Le Botswana a commencé à fournir des traitements antirétroviraux (ARV) à ses soldats pour tenter de limiter l’impact du VIH/SIDA au sein des forces armées botswanaises.
Ce programme de distribution d’ARV, coordonné par le service de santé des Forces de défense du Botwana (BDF), doit être mis en place sur trois sites: la base Thebephatswa à 90 kilomètres à l’ouest de la capitale, une caserne à Francistown, la deuxième ville du pays et la caserne de Sir Seretse Khama, dans la capitale.

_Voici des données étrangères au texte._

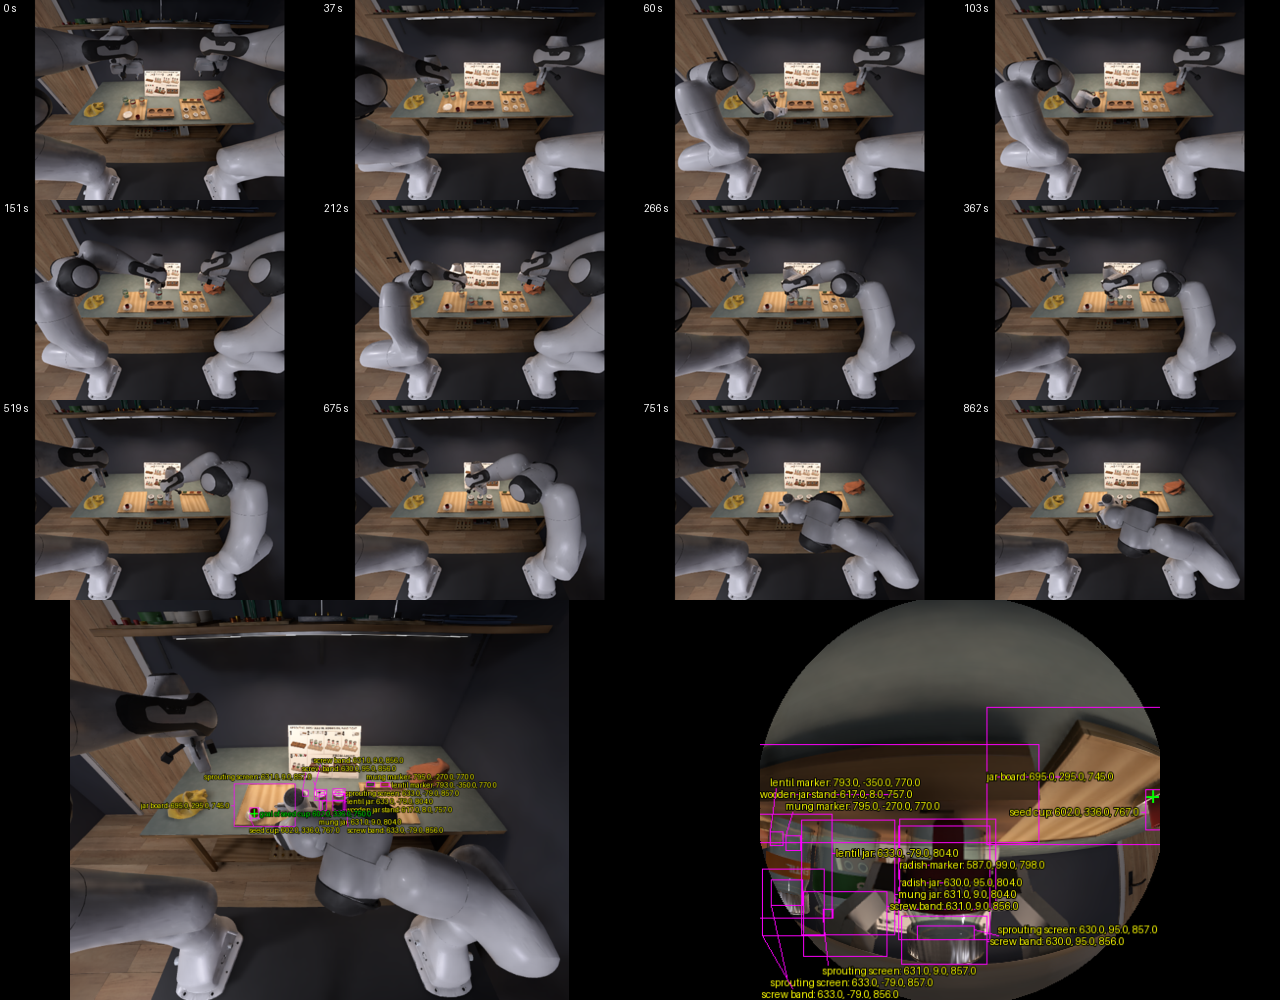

L’objectif de ce programme, décrit comme “un tournant décisif pour garantir la sécurité de la nation”, est de sensibiliser quelques 5 000 soldats infectés par le virus.
Lekitlanye Ovuya, le chef du service de santé du BDF, a qualifié le programme “d’engagement fort pour favoriser une réponse multisectorielle à la lutte contre le virus”.
Selon Ovuya, le déploiement des troupes n’entravera pas le bon déroulement du programme, un réseau de centres de distribution d’ARV ayant été mis en place.
Il n’existe pas de statistiques fiables sur le niveau d’infection au VIH au sein des forces armées botswanaises. Mais le taux de prévalence parmi les soldats pourrait refléter le taux national, évalué à 25 pour cent.
Des études menées récemment par le programme conjoint des Nations Unies contre le sida (Onusida) ont révélé que les militaires étaient particulièrement vulnérables aux infections sexuellement transmissibles, dont le VIH/SIDA.
Selon ces études, l’environnement dans lequel évolue ces soldats favorise cette vulnérabilité : ils font partie de la tranche d’âge des 15-24 ans, soit la plus exposée aux risques d’infection, et la culture du risque les encourage à se mettre en danger. Les soldats, qui passent de longues périodes loin de chez eux, sont tentés de monnayer des relations sexuelles pour tromper la solitude.
L’Onusida a souligné qu’un taux élevé d’infection au VIH au sein des forces armées pouvait avoir un impact sur le niveau de préparation des troupes, qui perdent en compétences, en expérience et doivent supporter le coût élevé de la formation des remplaçants.
Le docteur Ernest Darkoh, responsable des opérations pour le programme national d’extension des traitements, a rejeté l’idée qui voudrait que la disponibilité des traitements pourrait encourager les hommes à avoir des comportements sexuels risqués.
“Notre expérience au Botswana a prouvé le contraire”, a dit Darkoh à IRIN. “Nous nous sommes aperçus que la disponibilité des traitements ARV avait incité les populations à connaître leur statut”.
Il a cependant reconnu que les campagnes destinées à encourager les populations à des pratiques plus sûres n’avaient pas eu d’impact significatif sur les comportement sexuels.